In this meta-analysis, polypills with 3 cardiovascular classes that contain a high-intensity statins, aspirin and RAAS inhibitors appeared to have greater reduction in MACE outcomes. The presence of a diuretic and a calcium channel blocker in the polypill was associated with greater reductions in systolic and diastolic blood pressure.
心血管疾病是全球死亡和发病的主要原因,而复方制剂在预防不良结局方面已证实有效。然而,关于最佳复方制剂组合的证据尚缺。本研究的目的是评估能使心血管结局最大化的最佳复方制剂组合。
检索了MEDLINE/PubMed、Scopus和Cochrane系统评价数据库,时间范围为1960年1月1日至2025年3月30日。纳入提供复方制剂与心血管结局之间关联数据的研究。我们采用通用逆方差法通过随机效应荟萃分析估计各种复方制剂组合的效果。进行亚组分析和meta回归分析以探讨复方制剂组合与心血管结局之间关联中的潜在效应修饰。

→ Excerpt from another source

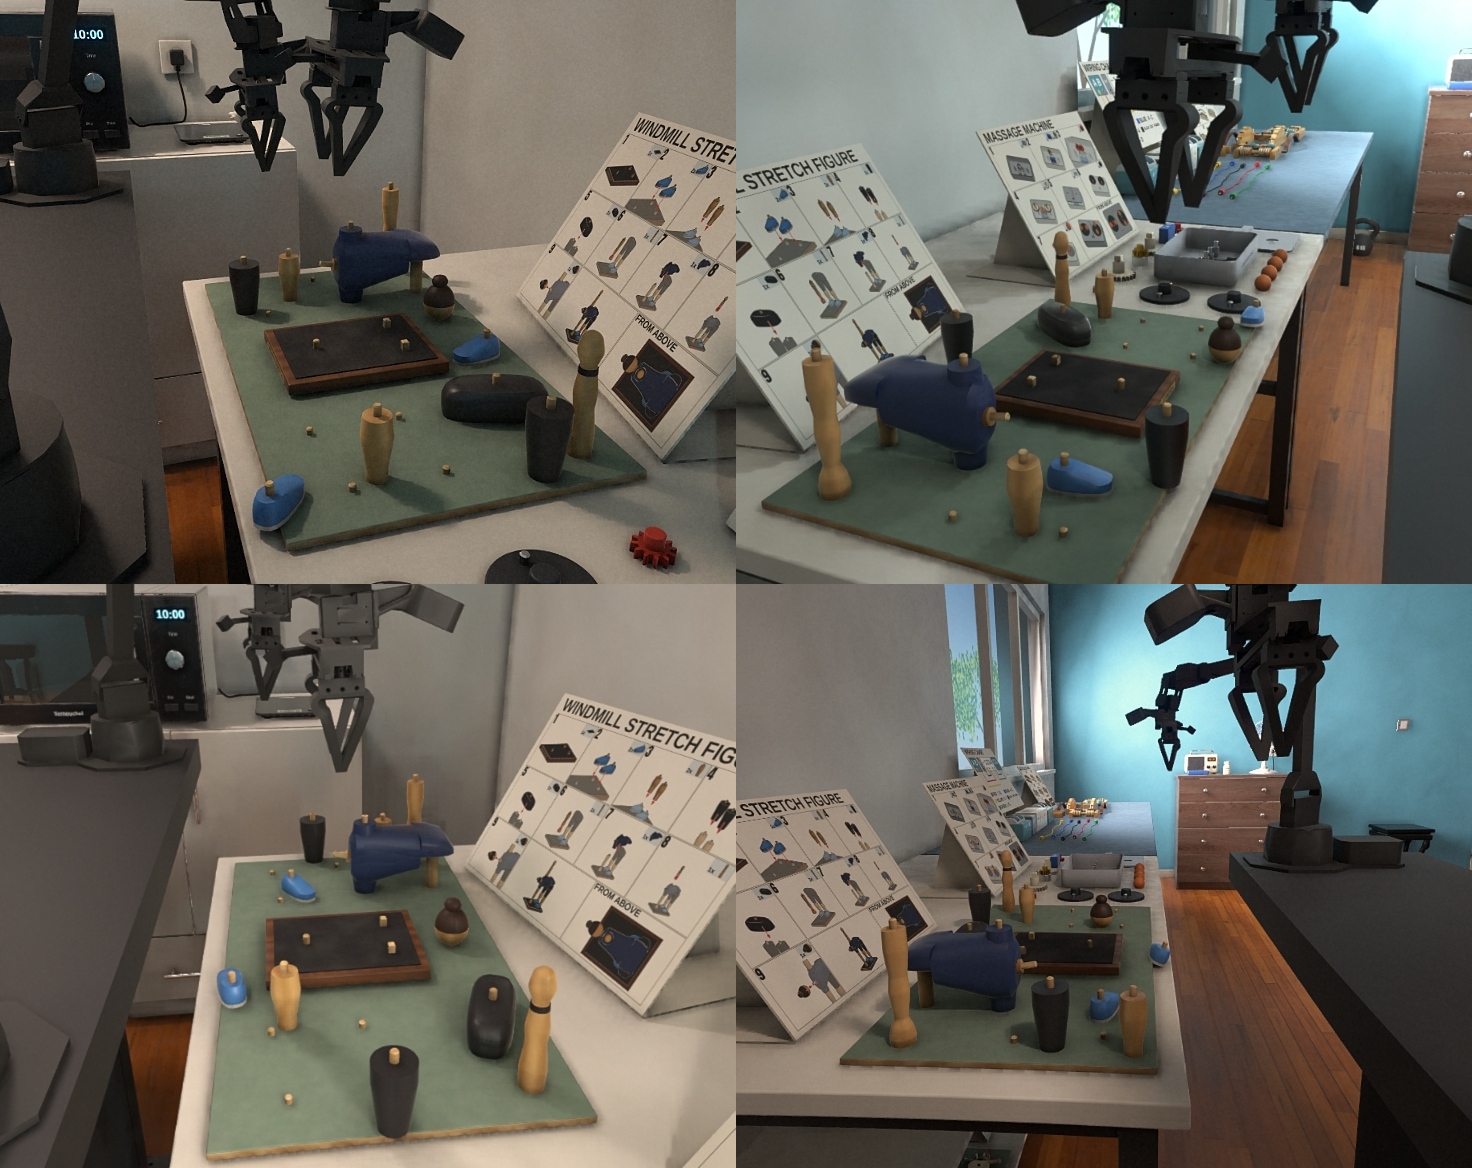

来自6个大洲的30项研究(共35,833名个体)符合纳入标准。复方制剂使用对主要不良心血管事件(MACE)、心血管死亡和全因死亡率的估计合并效应分别为RR 0.78(95%CI,0.63 - 0.97)、0.75(95%CI,0.63 - 0.89)、0.88(95%CI,0.79 - 0.98)。4种或更多药物组合的MACE结局合并相对风险比2种或更少药物类别组合低21%[0.79(95%CI,0.55 - 1.15),n = 6项研究],而2种或更少药物类别组合的RR为0.78(95%CI:0.70 - 0.86),n = 4项研究)。与低强度他汀类药物组合[RR 0.78(95%CI:0.59 - 1.03),n = 8项研究]相比,含中等或高强度他汀类药物的复方制剂组合与较低的MACE结局风险相关[RR 0.79(95%CI:0.70 - 0.97),n = 2项研究]。所有用于MACE结局的复方制剂都含有肾素 - 血管紧张素 - 醛固酮系统(RAAS)抑制剂。含钙通道阻滞剂、RAAS抑制剂和利尿剂的复方制剂与血压降低幅度最大相关。MACE结局的证据确定性从低到高不等,大多数试验评级为中等至高。
在这项荟萃分析中,包含高强度他汀类药物、阿司匹林和RAAS抑制剂的3种心血管药物类别的复方制剂似乎能更大程度降低MACE结局。复方制剂中存在利尿剂和钙通道阻滞剂与收缩压和舒张压的更大降低相关。